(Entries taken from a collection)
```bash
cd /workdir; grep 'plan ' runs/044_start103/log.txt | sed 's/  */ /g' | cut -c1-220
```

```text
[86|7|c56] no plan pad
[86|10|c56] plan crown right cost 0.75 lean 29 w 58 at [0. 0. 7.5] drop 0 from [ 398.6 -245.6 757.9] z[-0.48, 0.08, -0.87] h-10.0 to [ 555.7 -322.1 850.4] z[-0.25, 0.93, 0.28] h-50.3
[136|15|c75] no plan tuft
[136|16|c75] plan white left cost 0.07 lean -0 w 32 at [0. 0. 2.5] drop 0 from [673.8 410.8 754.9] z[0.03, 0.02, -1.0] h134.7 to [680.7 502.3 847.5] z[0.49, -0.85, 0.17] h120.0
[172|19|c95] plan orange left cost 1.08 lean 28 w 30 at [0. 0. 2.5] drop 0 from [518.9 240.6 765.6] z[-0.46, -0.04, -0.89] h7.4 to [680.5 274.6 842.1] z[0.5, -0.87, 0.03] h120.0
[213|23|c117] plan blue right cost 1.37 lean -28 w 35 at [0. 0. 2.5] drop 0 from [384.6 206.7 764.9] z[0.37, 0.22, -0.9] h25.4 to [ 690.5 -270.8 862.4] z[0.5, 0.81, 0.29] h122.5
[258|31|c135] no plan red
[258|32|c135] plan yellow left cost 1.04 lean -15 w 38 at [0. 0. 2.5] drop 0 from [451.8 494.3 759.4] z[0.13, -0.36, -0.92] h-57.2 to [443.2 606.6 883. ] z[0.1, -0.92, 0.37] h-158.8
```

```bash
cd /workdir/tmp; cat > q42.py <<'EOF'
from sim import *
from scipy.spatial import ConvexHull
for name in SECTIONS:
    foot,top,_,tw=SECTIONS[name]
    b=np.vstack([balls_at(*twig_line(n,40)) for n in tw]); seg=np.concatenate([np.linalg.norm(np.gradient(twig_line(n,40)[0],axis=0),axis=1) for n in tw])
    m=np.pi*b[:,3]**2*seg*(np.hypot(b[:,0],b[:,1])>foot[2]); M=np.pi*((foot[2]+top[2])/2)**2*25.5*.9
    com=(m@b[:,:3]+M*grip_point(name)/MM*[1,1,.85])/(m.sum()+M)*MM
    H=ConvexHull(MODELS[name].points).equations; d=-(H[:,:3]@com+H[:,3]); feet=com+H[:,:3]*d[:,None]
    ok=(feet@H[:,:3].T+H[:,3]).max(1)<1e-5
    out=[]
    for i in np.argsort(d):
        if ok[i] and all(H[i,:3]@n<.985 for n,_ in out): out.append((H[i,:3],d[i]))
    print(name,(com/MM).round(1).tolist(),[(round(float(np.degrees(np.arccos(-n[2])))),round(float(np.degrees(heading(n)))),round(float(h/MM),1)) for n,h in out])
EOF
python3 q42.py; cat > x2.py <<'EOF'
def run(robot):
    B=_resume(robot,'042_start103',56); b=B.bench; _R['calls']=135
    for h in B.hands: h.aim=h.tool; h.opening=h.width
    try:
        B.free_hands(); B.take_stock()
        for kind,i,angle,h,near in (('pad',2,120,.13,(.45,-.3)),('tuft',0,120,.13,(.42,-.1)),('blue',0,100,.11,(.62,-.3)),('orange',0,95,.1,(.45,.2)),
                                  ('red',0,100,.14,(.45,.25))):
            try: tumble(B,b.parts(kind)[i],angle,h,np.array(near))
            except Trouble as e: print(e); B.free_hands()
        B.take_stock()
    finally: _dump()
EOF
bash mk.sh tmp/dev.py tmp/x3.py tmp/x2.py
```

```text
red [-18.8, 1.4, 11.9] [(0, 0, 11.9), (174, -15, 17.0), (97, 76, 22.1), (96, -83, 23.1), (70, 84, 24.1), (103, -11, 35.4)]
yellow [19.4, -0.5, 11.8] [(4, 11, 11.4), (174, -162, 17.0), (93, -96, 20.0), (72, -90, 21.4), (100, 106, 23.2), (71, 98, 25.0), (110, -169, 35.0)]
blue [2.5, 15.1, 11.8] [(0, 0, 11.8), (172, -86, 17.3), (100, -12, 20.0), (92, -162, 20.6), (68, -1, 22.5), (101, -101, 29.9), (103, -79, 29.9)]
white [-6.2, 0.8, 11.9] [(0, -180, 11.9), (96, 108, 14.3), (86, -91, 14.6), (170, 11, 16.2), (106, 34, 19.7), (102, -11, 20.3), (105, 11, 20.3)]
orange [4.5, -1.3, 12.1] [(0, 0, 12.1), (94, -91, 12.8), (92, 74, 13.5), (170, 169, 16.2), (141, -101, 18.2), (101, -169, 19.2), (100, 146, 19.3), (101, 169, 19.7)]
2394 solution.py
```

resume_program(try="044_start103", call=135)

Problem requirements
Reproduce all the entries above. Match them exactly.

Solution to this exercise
```bash
cd /workdir; grep 'plan ' runs/044_start103/log.txt | sed 's/  */ /g' | cut -c1-220
```

```text
[86|7|c56] no plan pad
[86|10|c56] plan crown right cost 0.75 lean 29 w 58 at [0. 0. 7.5] drop 0 from [ 398.6 -245.6 757.9] z[-0.48, 0.08, -0.87] h-10.0 to [ 555.7 -322.1 850.4] z[-0.25, 0.93, 0.28] h-50.3
[136|15|c75] no plan tuft
[136|16|c75] plan white left cost 0.07 lean -0 w 32 at [0. 0. 2.5] drop 0 from [673.8 410.8 754.9] z[0.03, 0.02, -1.0] h134.7 to [680.7 502.3 847.5] z[0.49, -0.85, 0.17] h120.0
[172|19|c95] plan orange left cost 1.08 lean 28 w 30 at [0. 0. 2.5] drop 0 from [518.9 240.6 765.6] z[-0.46, -0.04, -0.89] h7.4 to [680.5 274.6 842.1] z[0.5, -0.87, 0.03] h120.0
[213|23|c117] plan blue right cost 1.37 lean -28 w 35 at [0. 0. 2.5] drop 0 from [384.6 206.7 764.9] z[0.37, 0.22, -0.9] h25.4 to [ 690.5 -270.8 862.4] z[0.5, 0.81, 0.29] h122.5
[258|31|c135] no plan red
[258|32|c135] plan yellow left cost 1.04 lean -15 w 38 at [0. 0. 2.5] drop 0 from [451.8 494.3 759.4] z[0.13, -0.36, -0.92] h-57.2 to [443.2 606.6 883. ] z[0.1, -0.92, 0.37] h-158.8
```

```bash
cd /workdir/tmp; cat > q42.py <<'EOF'
from sim import *
from scipy.spatial import ConvexHull
for name in SECTIONS:
    foot,top,_,tw=SECTIONS[name]
    b=np.vstack([balls_at(*twig_line(n,40)) for n in tw]); seg=np.concatenate([np.linalg.norm(np.gradient(twig_line(n,40)[0],axis=0),axis=1) for n in tw])
    m=np.pi*b[:,3]**2*seg*(np.hypot(b[:,0],b[:,1])>foot[2]); M=np.pi*((foot[2]+top[2])/2)**2*25.5*.9
    com=(m@b[:,:3]+M*grip_point(name)/MM*[1,1,.85])/(m.sum()+M)*MM
    H=ConvexHull(MODELS[name].points).equations; d=-(H[:,:3]@com+H[:,3]); feet=com+H[:,:3]*d[:,None]
    ok=(feet@H[:,:3].T+H[:,3]).max(1)<1e-5
    out=[]
    for i in np.argsort(d):
        if ok[i] and all(H[i,:3]@n<.985 for n,_ in out): out.append((H[i,:3],d[i]))
    print(name,(com/MM).round(1).tolist(),[(round(float(np.degrees(np.arccos(-n[2])))),round(float(np.degrees(heading(n)))),round(float(h/MM),1)) for n,h in out])
EOF
python3 q42.py; cat > x2.py <<'EOF'
def run(robot):
    B=_resume(robot,'042_start103',56); b=B.bench; _R['calls']=135
    for h in B.hands: h.aim=h.tool; h.opening=h.width
    try:
        B.free_hands(); B.take_stock()
        for kind,i,angle,h,near in (('pad',2,120,.13,(.45,-.3)),('tuft',0,120,.13,(.42,-.1)),('blue',0,100,.11,(.62,-.3)),('orange',0,95,.1,(.45,.2)),
                                  ('red',0,100,.14,(.45,.25))):
            try: tumble(B,b.parts(kind)[i],angle,h,np.array(near))
            except Trouble as e: print(e); B.free_hands()
        B.take_stock()
    finally: _dump()
EOF
bash mk.sh tmp/dev.py tmp/x3.py tmp/x2.py
```

```text
red [-18.8, 1.4, 11.9] [(0, 0, 11.9), (174, -15, 17.0), (97, 76, 22.1), (96, -83, 23.1), (70, 84, 24.1), (103, -11, 35.4)]
yellow [19.4, -0.5, 11.8] [(4, 11, 11.4), (174, -162, 17.0), (93, -96, 20.0), (72, -90, 21.4), (100, 106, 23.2), (71, 98, 25.0), (110, -169, 35.0)]
blue [2.5, 15.1, 11.8] [(0, 0, 11.8), (172, -86, 17.3), (100, -12, 20.0), (92, -162, 20.6), (68, -1, 22.5), (101, -101, 29.9), (103, -79, 29.9)]
white [-6.2, 0.8, 11.9] [(0, -180, 11.9), (96, 108, 14.3), (86, -91, 14.6), (170, 11, 16.2), (106, 34, 19.7), (102, -11, 20.3), (105, 11, 20.3)]
orange [4.5, -1.3, 12.1] [(0, 0, 12.1), (94, -91, 12.8), (92, 74, 13.5), (170, 169, 16.2), (141, -101, 18.2), (101, -169, 19.2), (100, 146, 19.3), (101, 169, 19.7)]
2394 solution.py
```

resume_program(try="044_start103", call=135)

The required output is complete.